司门员外郎只是个过渡,没几个月,白居易就升为主客郎中(从五品),加朝散大夫、赐绯鱼袋(阿罗又有玩具啦)。五十岁这年,是白居易鸿运高照的一年,皇帝赐他为正二品上柱国的勋号,他老婆杨氏也封为弘农郡君,老白在渭上闲居、江州赋闲时一直标榜淡薄名利,但荣誉加身时,也不免十分得意:“得水鱼还动鳞鬣,乘轩鹤亦长精神。”

这时候,白居易当然有本钱在京城买房啦,他买的房子,在现在的大雁塔那个地方,叫昭国坊,有诗道:“游宦京都二十春,贫中无处可安贫。长羡蜗牛犹有舍,不如硕鼠解藏身。且求容立锥头地,免似漂流木偶人。但道吾庐心便足,敢辞湫隘与嚣尘。”

诗中的所谓“漂流木偶人”,是这样一个典故,出自《说苑》一书,说是一个木偶人和一个泥人对话,木人见天要下雨了,就笑道:“下雨后,你是泥做的,就成了一滩烂泥了,我却没有事”。泥人却道:“我淋成泥,无非返本归真而已,你被大水冲走,离开家乡,四处漂流,那才惨呢!”白居易这里是形容自己终于买了房子了,不会再像木偶人一样漂泊不定。

然而,有了权位,也有了是非。当年,有人举报科举不公,皇帝就命白居易临时任主考官,重新复试。风起于青苹之末,这次事件,标志着朝中的党争越来越激化。这年的十月份,白居易被任命为中书舍人(正五品上),这在当时,是相当荣耀的,所以后来有了“白舍人”这样的称谓。

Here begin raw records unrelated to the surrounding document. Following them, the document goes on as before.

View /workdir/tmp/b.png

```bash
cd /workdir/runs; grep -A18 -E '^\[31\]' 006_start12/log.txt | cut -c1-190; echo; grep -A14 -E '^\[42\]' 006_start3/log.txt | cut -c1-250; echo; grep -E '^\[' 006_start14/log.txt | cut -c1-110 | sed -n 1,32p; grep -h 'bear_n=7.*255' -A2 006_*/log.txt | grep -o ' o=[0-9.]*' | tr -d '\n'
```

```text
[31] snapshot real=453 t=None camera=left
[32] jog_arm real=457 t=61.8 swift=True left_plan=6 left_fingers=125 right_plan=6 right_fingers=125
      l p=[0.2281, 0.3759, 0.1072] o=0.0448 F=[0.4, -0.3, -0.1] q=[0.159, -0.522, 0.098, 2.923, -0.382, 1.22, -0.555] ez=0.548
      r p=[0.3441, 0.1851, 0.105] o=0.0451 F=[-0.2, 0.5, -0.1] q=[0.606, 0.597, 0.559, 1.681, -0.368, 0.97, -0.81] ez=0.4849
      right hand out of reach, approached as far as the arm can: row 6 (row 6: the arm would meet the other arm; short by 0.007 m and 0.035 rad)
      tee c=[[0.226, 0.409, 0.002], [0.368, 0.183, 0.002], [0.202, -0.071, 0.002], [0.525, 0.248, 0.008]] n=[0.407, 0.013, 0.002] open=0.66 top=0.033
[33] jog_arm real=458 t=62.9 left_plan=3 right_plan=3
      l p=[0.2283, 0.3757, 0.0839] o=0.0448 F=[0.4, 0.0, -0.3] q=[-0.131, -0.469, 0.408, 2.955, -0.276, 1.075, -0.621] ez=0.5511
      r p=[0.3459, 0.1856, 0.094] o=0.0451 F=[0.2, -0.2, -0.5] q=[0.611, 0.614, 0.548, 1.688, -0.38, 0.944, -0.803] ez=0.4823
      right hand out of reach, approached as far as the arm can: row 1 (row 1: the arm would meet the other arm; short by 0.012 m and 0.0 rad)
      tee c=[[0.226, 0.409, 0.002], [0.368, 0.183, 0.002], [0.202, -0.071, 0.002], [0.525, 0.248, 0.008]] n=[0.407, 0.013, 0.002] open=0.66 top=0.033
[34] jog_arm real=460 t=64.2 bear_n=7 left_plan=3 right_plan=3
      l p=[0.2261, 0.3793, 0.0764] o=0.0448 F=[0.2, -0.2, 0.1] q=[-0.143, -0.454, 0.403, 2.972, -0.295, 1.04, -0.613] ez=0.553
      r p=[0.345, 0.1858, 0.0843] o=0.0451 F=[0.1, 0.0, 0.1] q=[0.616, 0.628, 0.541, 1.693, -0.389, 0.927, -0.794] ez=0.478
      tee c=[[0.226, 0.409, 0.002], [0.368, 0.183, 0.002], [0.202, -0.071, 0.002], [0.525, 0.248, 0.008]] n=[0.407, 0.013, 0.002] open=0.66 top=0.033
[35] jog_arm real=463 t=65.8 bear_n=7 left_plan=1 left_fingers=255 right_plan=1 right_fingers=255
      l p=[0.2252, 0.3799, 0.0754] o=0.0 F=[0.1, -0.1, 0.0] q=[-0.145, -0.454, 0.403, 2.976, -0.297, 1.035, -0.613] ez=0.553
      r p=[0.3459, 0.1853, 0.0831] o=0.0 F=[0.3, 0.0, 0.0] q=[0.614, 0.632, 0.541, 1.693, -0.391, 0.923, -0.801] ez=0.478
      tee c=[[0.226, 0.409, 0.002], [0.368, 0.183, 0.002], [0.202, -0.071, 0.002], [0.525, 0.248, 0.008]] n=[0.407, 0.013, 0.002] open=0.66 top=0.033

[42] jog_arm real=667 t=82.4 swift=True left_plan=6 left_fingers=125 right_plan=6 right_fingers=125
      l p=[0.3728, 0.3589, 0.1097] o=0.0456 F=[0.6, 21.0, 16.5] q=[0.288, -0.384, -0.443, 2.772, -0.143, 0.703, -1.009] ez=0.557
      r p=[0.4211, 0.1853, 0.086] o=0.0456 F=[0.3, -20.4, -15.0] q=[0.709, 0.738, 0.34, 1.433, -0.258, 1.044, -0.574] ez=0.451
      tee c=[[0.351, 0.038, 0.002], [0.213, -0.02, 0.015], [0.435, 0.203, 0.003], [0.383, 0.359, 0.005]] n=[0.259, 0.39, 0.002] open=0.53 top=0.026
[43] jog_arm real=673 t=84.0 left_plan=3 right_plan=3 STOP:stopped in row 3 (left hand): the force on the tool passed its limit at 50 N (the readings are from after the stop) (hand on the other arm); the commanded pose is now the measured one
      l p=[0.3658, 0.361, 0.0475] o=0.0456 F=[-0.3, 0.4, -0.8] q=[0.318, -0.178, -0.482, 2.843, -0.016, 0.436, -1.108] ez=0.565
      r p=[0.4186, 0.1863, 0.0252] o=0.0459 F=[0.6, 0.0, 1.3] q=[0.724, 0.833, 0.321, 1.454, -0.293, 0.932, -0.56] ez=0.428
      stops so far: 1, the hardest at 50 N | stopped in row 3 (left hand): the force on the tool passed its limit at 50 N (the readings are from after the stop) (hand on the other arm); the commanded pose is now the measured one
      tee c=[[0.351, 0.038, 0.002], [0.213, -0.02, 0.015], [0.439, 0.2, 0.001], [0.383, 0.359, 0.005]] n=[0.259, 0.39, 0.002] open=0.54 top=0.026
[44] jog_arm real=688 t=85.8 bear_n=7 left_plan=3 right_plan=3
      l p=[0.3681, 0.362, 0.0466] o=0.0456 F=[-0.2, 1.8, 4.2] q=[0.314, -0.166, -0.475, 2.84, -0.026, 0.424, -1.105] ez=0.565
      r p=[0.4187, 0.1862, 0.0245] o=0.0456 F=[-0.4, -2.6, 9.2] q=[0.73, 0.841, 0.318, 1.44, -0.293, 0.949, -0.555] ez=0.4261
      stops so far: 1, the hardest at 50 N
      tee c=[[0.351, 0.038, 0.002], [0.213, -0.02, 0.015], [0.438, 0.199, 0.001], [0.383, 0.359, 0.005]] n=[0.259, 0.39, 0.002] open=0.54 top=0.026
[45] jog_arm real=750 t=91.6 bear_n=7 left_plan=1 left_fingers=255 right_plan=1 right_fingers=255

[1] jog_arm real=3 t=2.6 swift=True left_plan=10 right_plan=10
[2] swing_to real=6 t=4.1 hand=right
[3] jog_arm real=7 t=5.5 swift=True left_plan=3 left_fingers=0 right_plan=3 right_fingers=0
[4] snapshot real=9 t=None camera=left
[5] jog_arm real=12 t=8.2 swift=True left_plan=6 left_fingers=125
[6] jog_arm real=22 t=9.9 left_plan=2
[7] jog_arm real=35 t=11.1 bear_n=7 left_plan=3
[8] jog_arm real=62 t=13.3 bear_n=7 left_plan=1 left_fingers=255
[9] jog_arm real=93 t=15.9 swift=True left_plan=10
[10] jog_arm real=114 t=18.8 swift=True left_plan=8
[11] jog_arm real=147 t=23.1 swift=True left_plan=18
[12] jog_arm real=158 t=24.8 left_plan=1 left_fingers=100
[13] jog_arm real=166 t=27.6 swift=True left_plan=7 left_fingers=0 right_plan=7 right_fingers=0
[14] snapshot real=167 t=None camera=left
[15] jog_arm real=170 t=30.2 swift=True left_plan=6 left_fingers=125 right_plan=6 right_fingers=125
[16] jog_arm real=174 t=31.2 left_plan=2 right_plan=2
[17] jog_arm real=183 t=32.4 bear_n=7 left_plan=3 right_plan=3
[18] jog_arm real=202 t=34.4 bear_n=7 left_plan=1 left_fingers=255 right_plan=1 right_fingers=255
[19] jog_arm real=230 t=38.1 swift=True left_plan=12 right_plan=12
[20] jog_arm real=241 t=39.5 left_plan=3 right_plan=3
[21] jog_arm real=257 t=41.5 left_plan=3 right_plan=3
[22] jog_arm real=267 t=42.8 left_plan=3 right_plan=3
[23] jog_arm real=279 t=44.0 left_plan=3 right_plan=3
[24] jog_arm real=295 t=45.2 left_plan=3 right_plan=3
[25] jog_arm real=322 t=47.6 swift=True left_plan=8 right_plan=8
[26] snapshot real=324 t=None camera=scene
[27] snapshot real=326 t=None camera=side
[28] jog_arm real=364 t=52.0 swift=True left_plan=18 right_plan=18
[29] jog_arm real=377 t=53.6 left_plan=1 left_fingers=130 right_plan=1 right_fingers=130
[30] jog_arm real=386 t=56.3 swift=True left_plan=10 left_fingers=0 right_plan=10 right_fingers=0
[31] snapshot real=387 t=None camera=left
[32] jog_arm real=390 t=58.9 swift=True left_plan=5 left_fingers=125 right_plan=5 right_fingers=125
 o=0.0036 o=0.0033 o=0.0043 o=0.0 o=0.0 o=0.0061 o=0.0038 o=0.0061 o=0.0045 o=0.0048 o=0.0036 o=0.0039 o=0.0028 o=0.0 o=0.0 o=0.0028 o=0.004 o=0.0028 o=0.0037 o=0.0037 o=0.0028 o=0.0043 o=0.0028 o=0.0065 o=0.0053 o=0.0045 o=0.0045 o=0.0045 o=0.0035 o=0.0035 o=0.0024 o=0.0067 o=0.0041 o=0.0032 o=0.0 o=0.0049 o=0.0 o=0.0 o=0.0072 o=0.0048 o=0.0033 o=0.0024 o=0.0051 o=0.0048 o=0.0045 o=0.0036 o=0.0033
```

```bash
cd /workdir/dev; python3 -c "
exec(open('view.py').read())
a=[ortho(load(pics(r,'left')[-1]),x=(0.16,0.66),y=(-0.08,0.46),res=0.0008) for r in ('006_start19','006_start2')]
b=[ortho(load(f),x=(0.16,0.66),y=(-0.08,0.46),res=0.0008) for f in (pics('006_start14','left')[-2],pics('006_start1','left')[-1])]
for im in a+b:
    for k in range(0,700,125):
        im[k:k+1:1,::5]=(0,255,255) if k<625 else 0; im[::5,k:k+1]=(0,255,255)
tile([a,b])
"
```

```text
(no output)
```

当了中书舍人,就有资格在皇宫中值班,《千家诗》中选的这一首《直中书省》,就写出了此时的情景:“丝纶阁下文章静,钟鼓楼中刻漏长。独坐黄昏谁是伴?紫薇花对紫薇郎。”和很多中书夜值的诗相比,白居易似乎没有多么兴奋和激动,前面说过的韩愈,他当时的表现还记得吧?他在中书省夜值时狂呼:“身在仙宫第几重”,由此看来,韩、白二人的性格差距,还是相当大的。

年轻小伙唐穆宗,在史书上有“昏童失德”之称,处理朝政也是颠三倒四,没什么章法,当时朝中政党的斗争日趋激烈,用后来王夫之观史时的点评之语就是“宦竖与人主争权,谏官与将相争势”,白居易的好友元稹当了几天的宰相,后来就被排挤出朝堂。白居易见中书舍人这差事也不好当,还不如在外当个地方官悠闲舒服,本来他对权位就不是太热衷,因此上疏要求调任地方官。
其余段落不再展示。